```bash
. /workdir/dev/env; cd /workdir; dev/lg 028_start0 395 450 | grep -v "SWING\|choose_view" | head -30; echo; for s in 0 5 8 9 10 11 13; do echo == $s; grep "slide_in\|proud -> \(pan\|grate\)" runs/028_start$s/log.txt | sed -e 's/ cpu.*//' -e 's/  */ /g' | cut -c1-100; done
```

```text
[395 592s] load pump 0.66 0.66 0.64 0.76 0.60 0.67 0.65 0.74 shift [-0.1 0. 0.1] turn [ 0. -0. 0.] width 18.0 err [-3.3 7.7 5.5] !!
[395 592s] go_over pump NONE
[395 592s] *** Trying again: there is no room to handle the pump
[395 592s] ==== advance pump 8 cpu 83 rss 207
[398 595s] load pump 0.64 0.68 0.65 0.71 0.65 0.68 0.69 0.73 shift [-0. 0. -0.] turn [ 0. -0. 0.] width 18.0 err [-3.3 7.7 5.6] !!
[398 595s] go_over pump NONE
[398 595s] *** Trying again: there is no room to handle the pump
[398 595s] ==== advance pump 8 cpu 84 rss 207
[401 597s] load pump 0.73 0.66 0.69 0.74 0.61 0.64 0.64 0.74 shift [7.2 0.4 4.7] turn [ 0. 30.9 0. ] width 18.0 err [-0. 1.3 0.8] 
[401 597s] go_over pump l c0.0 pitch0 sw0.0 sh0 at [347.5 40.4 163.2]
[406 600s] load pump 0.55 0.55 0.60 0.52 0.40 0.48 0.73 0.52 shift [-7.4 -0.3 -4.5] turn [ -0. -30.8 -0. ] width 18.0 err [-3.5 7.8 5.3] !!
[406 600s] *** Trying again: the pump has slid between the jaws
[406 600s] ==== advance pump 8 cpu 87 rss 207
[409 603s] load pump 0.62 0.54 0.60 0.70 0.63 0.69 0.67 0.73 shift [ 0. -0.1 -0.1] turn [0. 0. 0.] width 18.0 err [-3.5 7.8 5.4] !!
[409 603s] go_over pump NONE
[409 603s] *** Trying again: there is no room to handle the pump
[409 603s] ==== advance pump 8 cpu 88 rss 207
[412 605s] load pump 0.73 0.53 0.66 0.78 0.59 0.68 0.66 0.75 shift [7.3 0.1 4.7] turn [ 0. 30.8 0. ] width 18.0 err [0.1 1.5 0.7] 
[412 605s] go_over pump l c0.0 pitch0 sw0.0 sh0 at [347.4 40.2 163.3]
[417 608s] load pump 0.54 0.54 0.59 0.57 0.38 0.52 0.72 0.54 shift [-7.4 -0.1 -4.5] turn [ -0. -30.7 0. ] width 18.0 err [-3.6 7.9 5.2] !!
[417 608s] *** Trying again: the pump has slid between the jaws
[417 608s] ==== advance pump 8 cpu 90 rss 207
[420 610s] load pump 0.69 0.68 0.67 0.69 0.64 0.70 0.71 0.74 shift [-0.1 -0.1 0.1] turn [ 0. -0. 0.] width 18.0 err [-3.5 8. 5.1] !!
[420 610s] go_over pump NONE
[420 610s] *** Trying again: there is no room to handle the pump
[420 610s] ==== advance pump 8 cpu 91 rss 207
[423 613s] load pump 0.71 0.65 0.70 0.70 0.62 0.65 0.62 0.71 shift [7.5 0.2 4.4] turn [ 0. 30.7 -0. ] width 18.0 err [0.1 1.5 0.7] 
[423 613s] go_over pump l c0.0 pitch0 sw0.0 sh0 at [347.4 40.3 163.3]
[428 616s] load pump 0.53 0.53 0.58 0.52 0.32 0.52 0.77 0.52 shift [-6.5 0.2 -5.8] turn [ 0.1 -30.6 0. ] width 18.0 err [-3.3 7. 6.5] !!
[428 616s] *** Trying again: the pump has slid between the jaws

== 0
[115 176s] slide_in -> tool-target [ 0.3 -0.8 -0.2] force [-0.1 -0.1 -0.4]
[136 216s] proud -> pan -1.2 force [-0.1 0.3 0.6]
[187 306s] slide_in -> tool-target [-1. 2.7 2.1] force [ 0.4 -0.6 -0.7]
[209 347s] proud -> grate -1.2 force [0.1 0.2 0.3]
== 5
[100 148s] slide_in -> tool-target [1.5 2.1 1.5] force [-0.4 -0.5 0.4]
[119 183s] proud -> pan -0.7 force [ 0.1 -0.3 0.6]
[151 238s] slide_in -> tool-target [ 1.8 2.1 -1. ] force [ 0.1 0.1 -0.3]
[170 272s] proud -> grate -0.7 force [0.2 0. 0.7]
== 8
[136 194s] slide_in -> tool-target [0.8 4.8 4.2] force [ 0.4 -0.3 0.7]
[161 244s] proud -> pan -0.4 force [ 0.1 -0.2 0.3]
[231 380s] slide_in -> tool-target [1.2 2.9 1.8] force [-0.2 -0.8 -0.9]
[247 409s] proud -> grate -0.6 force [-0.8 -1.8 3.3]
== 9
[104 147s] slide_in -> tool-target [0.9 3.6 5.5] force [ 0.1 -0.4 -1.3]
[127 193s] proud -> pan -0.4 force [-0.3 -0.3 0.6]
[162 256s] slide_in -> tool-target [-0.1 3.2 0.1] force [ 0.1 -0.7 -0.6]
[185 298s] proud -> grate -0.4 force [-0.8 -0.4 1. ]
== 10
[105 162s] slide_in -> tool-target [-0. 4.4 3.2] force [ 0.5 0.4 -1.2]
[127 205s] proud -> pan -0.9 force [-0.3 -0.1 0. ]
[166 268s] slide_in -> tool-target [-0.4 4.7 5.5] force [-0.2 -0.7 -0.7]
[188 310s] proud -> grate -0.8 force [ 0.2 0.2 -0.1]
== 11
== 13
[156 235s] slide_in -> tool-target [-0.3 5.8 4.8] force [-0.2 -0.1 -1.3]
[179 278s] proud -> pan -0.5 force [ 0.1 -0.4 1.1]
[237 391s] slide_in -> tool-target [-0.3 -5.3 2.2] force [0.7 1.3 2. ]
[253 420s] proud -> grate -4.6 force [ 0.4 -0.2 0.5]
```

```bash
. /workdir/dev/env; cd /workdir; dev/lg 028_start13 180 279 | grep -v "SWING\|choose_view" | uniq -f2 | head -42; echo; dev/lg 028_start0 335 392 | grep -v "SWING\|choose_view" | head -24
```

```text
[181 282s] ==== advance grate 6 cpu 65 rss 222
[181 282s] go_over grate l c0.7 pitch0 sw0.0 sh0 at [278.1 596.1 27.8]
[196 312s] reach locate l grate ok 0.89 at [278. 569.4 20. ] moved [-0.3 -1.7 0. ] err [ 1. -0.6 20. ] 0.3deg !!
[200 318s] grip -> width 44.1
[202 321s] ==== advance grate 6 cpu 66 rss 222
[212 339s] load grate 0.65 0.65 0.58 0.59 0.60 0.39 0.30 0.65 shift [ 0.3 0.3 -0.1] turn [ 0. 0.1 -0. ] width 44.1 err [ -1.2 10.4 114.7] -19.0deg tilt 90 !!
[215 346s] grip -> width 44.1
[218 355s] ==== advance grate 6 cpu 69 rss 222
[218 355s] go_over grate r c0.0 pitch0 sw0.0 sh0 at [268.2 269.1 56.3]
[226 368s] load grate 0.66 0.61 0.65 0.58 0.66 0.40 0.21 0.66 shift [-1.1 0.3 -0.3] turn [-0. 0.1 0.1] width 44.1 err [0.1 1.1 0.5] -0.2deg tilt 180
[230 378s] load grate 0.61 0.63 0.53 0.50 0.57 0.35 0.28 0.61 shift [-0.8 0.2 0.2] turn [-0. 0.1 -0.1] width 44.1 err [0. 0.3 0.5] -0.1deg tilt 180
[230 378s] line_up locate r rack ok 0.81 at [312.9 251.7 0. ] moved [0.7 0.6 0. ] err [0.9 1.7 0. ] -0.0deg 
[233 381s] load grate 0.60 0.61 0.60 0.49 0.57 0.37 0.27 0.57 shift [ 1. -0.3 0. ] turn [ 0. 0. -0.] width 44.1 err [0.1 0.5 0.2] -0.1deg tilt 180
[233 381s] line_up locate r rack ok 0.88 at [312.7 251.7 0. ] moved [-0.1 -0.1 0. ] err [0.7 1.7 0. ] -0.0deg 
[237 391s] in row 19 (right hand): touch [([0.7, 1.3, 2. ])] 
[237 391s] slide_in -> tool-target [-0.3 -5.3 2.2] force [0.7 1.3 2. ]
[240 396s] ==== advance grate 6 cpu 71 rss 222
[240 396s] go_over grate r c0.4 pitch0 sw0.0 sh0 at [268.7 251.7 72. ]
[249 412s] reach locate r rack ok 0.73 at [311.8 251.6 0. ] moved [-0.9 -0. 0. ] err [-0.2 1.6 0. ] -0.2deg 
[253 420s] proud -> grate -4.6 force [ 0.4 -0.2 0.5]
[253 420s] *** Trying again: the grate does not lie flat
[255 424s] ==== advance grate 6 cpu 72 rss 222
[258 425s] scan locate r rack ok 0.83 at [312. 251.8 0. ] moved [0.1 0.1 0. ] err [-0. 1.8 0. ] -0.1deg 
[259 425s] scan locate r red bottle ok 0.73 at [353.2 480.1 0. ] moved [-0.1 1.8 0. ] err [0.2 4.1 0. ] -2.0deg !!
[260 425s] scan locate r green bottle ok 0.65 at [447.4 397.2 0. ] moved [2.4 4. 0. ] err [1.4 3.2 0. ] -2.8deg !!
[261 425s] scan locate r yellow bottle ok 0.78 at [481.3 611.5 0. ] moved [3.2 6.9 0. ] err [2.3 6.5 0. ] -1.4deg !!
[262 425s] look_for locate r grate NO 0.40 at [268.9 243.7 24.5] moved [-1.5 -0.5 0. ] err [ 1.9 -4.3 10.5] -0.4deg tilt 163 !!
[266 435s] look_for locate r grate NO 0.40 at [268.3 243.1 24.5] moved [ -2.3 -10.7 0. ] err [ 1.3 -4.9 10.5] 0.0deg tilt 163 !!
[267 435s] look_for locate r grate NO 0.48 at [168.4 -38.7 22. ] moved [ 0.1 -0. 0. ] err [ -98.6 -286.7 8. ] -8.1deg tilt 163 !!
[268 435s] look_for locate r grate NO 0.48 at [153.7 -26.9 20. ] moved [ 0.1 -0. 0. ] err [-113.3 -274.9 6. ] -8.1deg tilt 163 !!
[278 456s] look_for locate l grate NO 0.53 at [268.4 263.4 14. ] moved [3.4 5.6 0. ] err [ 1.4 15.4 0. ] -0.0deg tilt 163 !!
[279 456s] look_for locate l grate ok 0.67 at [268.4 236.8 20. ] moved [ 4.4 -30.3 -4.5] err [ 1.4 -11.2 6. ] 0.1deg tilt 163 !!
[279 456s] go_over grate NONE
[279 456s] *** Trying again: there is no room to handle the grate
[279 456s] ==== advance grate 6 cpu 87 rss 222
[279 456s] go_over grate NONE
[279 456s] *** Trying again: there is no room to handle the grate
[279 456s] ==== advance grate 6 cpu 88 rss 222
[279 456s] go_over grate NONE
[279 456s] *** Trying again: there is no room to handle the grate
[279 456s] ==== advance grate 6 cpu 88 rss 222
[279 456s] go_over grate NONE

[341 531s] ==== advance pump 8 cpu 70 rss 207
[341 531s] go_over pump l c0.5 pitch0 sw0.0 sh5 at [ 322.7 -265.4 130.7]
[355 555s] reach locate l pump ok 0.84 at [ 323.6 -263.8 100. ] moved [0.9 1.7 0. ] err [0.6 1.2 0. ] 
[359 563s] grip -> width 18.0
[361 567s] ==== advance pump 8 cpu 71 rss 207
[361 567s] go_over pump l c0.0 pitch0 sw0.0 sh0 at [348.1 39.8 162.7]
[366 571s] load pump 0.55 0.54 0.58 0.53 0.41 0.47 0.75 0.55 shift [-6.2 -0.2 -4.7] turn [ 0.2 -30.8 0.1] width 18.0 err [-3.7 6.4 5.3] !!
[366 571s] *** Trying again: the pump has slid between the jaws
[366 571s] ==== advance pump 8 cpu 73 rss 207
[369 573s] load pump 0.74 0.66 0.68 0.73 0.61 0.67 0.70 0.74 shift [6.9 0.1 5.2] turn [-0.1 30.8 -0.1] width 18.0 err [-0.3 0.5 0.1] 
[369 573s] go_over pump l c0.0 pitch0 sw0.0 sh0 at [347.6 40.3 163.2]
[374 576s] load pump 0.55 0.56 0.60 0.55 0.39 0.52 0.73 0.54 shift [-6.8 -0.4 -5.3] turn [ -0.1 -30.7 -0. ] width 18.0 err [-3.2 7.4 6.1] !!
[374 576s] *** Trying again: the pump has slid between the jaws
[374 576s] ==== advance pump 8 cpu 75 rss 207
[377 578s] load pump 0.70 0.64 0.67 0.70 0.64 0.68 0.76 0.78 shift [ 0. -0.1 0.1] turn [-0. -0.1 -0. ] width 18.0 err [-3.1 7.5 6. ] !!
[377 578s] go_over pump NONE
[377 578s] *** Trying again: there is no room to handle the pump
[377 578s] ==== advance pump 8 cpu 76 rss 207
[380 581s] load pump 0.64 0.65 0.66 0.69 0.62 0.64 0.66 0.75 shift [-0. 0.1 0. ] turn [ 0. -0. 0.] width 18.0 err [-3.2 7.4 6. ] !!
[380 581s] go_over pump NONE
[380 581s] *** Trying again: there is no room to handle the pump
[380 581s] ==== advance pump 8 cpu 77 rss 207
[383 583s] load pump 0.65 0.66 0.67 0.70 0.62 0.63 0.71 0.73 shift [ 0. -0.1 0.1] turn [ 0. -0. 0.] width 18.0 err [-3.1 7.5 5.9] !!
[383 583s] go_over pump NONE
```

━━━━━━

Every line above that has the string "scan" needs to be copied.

[258 425s] scan locate r rack ok 0.83 at [312. 251.8 0. ] moved [0.1 0.1 0. ] err [-0. 1.8 0. ] -0.1deg 
[259 425s] scan locate r red bottle ok 0.73 at [353.2 480.1 0. ] moved [-0.1 1.8 0. ] err [0.2 4.1 0. ] -2.0deg !!
[260 425s] scan locate r green bottle ok 0.65 at [447.4 397.2 0. ] moved [2.4 4. 0. ] err [1.4 3.2 0. ] -2.8deg !!
[261 425s] scan locate r yellow bottle ok 0.78 at [481.3 611.5 0. ] moved [3.2 6.9 0. ] err [2.3 6.5 0. ] -1.4deg !!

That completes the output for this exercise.